1949 zog sie nach San Francisco, wo sie eine Familie – mit dann drei Kindern – gründete. Trotzdem fand sie die Zeit, mit Blues und Jazz in der Szene zunehmend bekannter zu werden. 1958 trat sie im Vorprogramm von Louis Armstrong auf, aber eine geplante gemeinsame Europatournee scheiterte, weil das US-Außenministerium heimlich dafür gesorgt hatte, wie sie erst 2003 herausfinden sollte.

Sie stand für eine Zeit gleichsam auf einer schwarzen Liste. Dafür wurde sie vermehrt von linken Kreisen zu Auftritten eingeladen. 1959 sang sie auf dem ersten Newport Folk Festival, bald eine feste Adresse für Folkmusik, die mächtig im Aufblühen war. In Greenwich Village, New York, dem damaligen Folk-Mekka, traf sie auf den jungen Bob Dylan, der ihr seine neuen Songs vorspielte. Barbara Dane: »Ein enormes Talent, versteckt in einem liebenswerten Schlingel.
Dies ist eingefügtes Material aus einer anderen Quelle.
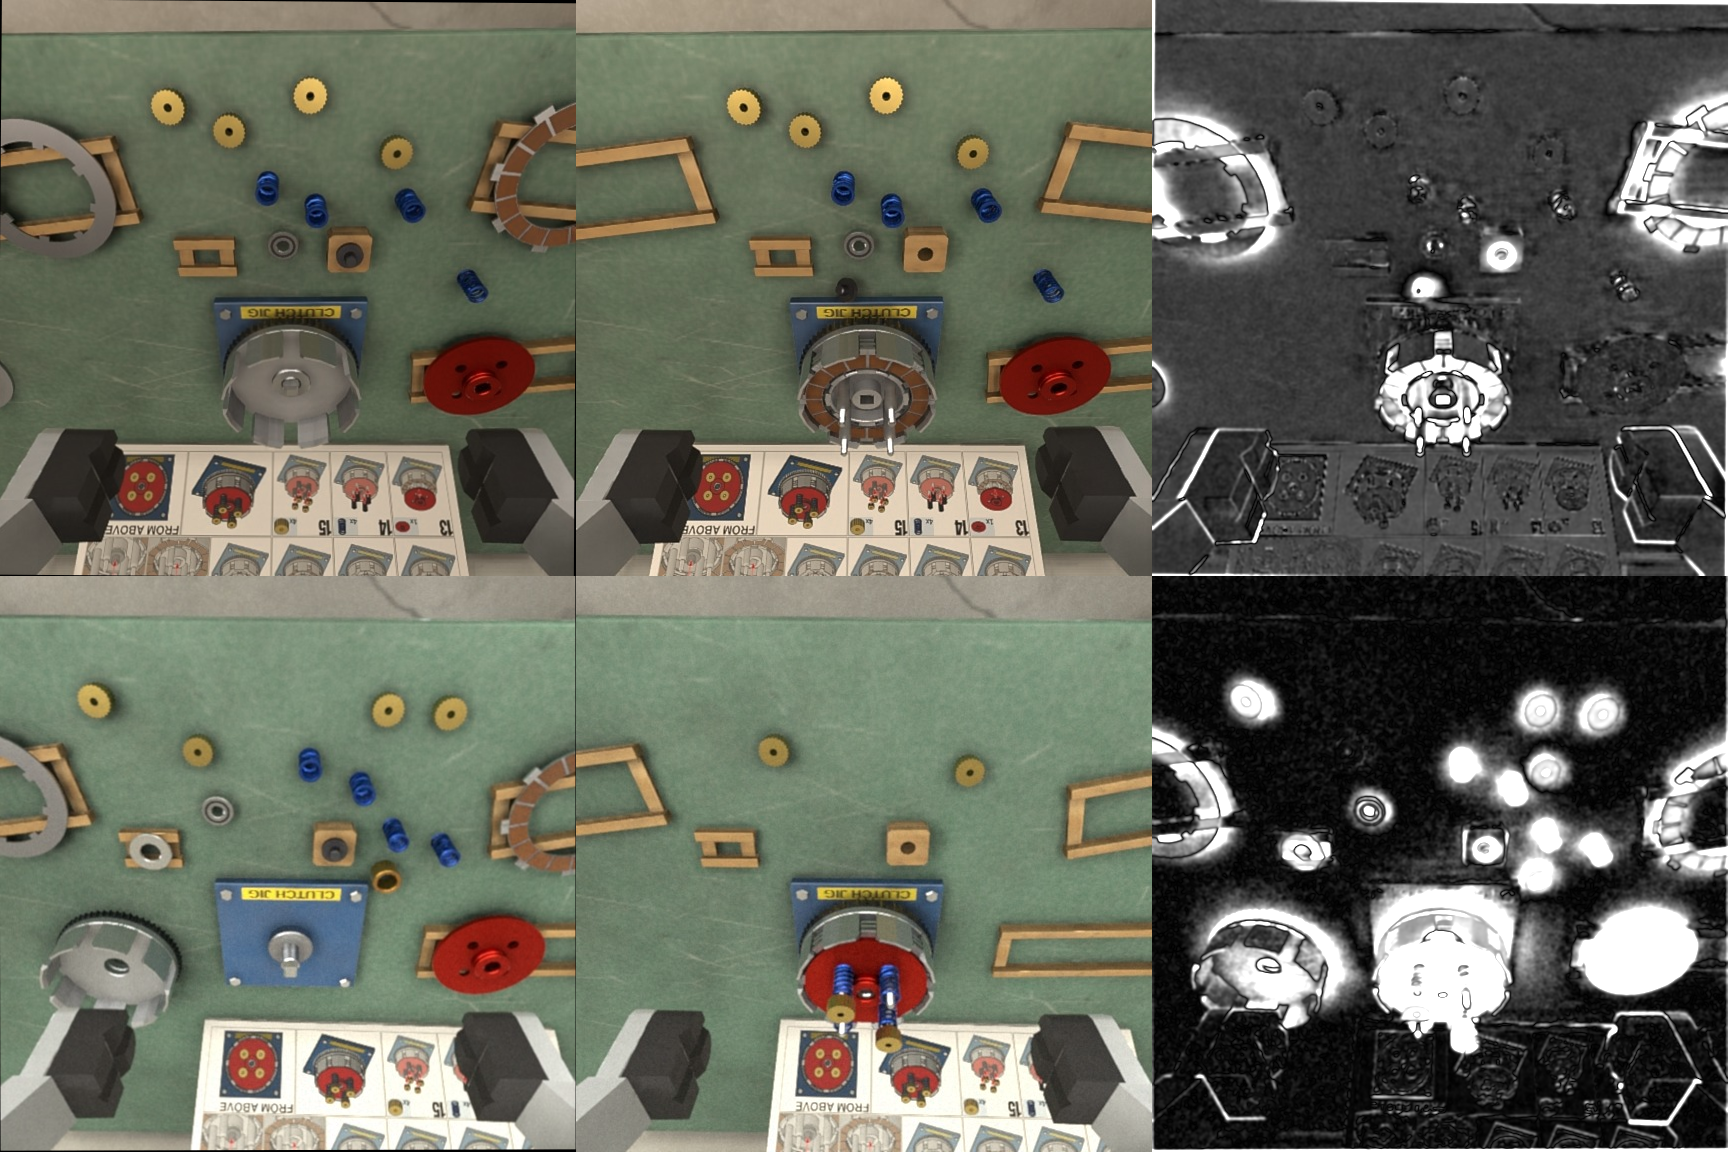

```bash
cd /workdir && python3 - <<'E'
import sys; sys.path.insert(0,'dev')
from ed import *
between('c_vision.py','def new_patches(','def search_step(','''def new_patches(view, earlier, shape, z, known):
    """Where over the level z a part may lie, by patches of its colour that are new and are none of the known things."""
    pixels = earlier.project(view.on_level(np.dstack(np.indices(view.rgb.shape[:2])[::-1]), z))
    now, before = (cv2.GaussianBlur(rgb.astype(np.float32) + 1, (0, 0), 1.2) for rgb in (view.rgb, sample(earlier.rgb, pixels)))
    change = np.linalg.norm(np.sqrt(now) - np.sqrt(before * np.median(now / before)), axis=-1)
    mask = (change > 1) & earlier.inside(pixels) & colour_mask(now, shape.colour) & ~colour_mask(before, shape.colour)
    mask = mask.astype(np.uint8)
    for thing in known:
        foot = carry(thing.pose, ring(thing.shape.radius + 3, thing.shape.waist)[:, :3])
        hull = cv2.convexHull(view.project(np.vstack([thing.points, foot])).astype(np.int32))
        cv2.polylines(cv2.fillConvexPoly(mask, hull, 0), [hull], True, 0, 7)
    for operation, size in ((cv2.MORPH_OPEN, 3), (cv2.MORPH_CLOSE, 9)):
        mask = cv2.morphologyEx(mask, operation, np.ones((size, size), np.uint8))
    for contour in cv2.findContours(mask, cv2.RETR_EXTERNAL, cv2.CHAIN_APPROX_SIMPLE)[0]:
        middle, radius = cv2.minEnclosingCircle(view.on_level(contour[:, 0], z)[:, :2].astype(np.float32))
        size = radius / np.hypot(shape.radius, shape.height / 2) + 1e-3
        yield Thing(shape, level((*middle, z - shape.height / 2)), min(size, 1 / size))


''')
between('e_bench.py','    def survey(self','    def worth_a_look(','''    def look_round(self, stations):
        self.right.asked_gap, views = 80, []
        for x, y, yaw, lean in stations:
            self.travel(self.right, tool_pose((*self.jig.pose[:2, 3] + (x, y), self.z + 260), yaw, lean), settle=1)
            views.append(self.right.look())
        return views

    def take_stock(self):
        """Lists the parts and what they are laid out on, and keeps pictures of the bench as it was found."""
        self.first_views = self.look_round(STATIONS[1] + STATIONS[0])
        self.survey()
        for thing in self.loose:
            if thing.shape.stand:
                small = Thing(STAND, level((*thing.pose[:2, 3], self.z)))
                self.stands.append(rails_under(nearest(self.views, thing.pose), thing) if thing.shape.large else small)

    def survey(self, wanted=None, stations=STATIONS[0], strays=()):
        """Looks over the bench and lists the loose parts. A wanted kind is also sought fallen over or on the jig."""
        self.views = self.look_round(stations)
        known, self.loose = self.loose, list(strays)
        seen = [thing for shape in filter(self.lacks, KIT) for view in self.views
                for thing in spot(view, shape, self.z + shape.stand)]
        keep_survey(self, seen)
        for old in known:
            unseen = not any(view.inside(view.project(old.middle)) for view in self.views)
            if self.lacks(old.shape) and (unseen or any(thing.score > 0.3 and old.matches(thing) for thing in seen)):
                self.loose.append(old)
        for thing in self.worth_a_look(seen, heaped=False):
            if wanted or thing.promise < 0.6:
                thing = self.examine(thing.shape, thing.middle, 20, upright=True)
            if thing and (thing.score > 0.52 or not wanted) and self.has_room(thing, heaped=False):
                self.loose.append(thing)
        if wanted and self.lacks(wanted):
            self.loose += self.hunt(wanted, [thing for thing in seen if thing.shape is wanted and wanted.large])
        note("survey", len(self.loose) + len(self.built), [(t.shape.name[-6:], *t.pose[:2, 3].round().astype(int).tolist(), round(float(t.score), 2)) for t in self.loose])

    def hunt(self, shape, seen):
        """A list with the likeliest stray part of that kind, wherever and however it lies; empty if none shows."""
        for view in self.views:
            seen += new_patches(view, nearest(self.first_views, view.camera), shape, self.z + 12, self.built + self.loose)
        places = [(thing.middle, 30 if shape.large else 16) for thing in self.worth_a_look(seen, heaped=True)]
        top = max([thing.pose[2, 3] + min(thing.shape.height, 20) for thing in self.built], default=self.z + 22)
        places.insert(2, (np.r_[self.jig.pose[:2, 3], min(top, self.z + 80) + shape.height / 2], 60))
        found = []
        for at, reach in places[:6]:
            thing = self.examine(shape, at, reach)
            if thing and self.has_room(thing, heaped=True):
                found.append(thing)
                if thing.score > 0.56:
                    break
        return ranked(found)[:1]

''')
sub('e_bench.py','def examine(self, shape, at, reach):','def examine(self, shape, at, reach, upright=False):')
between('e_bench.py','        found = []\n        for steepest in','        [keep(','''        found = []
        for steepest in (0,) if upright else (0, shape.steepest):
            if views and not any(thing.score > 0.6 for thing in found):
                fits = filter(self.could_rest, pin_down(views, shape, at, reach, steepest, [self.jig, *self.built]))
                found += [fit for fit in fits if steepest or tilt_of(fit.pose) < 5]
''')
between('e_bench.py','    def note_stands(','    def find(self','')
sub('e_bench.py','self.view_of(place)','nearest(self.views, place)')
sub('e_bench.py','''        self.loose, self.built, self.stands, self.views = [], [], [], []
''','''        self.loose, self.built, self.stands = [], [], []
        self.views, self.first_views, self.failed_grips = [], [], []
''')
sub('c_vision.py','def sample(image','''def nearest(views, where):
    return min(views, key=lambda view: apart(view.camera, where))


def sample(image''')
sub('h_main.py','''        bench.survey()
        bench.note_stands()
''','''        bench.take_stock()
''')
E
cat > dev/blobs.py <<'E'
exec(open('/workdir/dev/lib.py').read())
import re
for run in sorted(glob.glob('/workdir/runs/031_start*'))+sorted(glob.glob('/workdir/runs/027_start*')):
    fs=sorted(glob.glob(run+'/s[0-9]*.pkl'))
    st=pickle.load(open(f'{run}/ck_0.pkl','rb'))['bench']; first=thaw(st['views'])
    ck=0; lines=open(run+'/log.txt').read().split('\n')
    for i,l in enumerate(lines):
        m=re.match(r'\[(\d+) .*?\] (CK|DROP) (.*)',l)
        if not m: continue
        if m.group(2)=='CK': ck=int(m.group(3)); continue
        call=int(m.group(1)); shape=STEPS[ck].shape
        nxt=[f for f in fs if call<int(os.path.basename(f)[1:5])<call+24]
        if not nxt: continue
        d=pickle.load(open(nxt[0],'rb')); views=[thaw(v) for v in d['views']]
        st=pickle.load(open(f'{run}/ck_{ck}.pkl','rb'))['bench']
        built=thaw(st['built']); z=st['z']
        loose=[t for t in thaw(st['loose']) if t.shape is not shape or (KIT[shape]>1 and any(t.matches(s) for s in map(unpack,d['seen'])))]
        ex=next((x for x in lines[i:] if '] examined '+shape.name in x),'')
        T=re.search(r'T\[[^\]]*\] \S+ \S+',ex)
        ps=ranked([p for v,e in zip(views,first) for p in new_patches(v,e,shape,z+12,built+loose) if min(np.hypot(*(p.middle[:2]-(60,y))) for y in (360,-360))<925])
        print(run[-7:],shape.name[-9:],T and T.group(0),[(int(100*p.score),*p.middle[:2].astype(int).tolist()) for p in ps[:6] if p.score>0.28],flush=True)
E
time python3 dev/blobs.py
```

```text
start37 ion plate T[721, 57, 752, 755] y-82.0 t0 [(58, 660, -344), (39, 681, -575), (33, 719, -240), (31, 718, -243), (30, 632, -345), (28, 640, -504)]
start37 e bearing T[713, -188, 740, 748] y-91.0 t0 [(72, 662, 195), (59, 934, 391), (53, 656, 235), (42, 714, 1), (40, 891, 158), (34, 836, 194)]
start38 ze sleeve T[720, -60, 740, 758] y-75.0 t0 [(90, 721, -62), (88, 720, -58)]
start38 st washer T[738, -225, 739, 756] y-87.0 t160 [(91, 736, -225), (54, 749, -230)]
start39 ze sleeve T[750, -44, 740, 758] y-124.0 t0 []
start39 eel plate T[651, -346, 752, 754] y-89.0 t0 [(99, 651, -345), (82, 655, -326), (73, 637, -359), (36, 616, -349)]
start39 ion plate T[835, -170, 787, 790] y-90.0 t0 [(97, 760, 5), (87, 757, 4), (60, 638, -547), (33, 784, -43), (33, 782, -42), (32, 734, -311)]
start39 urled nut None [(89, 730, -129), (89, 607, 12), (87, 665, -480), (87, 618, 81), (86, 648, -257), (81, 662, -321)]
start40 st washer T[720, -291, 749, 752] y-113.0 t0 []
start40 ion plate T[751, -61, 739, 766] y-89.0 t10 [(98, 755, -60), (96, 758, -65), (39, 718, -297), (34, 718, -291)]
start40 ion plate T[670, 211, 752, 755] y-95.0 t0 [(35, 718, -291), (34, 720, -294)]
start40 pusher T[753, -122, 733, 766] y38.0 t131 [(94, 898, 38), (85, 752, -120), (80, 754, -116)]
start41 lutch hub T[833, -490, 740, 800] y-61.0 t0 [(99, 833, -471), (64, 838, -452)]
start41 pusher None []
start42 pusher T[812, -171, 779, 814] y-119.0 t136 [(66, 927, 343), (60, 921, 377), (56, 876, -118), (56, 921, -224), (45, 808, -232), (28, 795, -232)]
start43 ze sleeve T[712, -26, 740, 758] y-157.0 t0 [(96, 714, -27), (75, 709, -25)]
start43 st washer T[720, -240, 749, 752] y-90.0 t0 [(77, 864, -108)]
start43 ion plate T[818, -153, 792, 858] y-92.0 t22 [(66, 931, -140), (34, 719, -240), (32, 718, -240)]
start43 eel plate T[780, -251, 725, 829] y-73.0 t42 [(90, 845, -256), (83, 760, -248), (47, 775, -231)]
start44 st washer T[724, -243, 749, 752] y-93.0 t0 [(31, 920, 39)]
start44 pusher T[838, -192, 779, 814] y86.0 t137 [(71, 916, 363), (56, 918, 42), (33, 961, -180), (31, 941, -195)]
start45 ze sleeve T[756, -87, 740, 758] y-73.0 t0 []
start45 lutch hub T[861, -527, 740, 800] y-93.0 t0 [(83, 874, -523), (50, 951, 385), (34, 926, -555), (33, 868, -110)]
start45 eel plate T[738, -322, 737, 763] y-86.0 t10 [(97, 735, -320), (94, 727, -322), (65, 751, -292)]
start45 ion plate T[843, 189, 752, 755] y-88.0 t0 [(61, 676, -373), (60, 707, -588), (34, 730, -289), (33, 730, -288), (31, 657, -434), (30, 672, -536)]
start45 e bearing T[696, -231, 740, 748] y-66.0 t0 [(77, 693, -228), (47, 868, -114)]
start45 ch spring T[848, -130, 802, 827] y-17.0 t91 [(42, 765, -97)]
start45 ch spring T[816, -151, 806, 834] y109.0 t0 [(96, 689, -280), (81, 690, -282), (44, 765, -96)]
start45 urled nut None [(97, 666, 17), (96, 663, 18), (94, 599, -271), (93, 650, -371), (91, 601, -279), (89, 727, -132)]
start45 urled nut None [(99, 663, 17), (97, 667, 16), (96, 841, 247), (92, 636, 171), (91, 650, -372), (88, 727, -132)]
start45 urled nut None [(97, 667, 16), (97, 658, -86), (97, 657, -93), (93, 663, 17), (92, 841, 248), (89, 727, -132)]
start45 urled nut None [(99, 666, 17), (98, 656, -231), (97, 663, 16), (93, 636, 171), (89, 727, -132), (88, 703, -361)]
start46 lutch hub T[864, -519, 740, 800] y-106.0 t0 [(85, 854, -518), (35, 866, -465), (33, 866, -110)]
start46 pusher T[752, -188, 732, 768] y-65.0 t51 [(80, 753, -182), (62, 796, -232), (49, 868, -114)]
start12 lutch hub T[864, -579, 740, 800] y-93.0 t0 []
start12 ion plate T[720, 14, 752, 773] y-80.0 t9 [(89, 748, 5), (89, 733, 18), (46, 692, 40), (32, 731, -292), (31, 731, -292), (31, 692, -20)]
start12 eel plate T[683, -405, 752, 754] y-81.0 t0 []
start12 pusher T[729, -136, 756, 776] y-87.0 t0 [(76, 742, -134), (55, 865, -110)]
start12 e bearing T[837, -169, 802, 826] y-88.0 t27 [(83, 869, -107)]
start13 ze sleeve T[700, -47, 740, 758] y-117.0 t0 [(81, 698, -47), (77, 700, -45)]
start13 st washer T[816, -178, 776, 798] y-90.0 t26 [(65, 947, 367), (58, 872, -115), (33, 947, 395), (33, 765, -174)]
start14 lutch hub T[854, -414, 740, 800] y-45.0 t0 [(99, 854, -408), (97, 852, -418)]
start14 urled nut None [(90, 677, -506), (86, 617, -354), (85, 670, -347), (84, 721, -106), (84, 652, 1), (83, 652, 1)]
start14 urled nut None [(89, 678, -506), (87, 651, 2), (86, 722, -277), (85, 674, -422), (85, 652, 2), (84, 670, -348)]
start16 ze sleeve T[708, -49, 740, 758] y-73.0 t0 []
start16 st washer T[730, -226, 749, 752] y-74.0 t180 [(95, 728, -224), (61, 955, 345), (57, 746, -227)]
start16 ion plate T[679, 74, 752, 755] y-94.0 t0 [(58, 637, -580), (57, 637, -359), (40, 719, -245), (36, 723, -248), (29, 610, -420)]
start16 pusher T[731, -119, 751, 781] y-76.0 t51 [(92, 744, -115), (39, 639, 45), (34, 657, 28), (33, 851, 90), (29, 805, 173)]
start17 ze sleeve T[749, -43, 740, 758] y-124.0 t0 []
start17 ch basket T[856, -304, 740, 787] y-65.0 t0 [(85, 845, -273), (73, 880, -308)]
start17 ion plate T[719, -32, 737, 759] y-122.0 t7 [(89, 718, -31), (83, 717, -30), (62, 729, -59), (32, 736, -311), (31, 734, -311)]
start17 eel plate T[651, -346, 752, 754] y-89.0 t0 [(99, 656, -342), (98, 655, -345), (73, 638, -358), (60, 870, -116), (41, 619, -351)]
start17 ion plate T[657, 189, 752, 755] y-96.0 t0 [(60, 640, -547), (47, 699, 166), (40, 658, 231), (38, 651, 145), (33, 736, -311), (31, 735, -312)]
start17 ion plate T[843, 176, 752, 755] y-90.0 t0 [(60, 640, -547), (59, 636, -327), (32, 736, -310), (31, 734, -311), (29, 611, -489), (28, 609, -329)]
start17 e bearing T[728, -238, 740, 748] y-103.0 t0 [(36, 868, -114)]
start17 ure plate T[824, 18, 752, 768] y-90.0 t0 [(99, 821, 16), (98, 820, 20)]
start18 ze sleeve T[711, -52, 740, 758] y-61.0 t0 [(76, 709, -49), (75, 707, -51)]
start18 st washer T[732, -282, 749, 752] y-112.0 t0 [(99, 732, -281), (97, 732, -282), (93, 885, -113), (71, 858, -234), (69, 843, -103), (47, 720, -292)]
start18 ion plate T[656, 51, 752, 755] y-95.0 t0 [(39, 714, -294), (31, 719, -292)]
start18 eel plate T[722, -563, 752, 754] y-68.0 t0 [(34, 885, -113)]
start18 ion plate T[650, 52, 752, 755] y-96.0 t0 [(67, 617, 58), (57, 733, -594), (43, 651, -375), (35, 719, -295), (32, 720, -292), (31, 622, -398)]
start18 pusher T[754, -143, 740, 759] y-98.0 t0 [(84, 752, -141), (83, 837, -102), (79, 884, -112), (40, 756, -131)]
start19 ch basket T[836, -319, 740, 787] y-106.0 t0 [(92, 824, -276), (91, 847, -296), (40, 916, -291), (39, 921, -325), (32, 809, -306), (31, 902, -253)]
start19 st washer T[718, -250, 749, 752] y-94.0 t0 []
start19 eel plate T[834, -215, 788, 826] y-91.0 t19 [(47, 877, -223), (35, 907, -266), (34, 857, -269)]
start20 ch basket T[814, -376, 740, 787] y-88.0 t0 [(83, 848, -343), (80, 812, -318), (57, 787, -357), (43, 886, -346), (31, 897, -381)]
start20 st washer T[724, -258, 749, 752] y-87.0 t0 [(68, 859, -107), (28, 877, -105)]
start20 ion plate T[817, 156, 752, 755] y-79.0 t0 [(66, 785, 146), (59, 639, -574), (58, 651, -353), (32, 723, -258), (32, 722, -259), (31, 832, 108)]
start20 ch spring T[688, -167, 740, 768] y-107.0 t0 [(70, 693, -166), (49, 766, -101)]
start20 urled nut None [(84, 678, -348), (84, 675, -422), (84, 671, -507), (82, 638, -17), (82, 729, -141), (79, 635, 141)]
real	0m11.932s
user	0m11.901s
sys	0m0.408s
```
Aber Bob war hungrig nach Ruhm, und das hat mich nie interessiert.« So lehnte sie auch das Angebot von Dylans Manager Albert Grossman ab, auf politische Songs zu verzichten, um bei ihm unter Vertrag zu kommen.

Sie wollte politische Aktivistin bleiben, sang nun vor allem Protestlieder. 1966 trotzte sie dem Embargo und besuchte nach einer Einladung Kuba, unterhielt sich dort auch drei Stunden lang mit Fidel Castro: »Ein einmaliger Moment«, so Dane. 1972 nahm sie am Festival des politischen Liedes in Ostberlin teil. 2022 erschien ihre lesenswerte Autobiographie »This Bell Still Rings«, 2023 Maureen Goslings Dokumentarfilm »The 9 Lives of Barbara Dane«.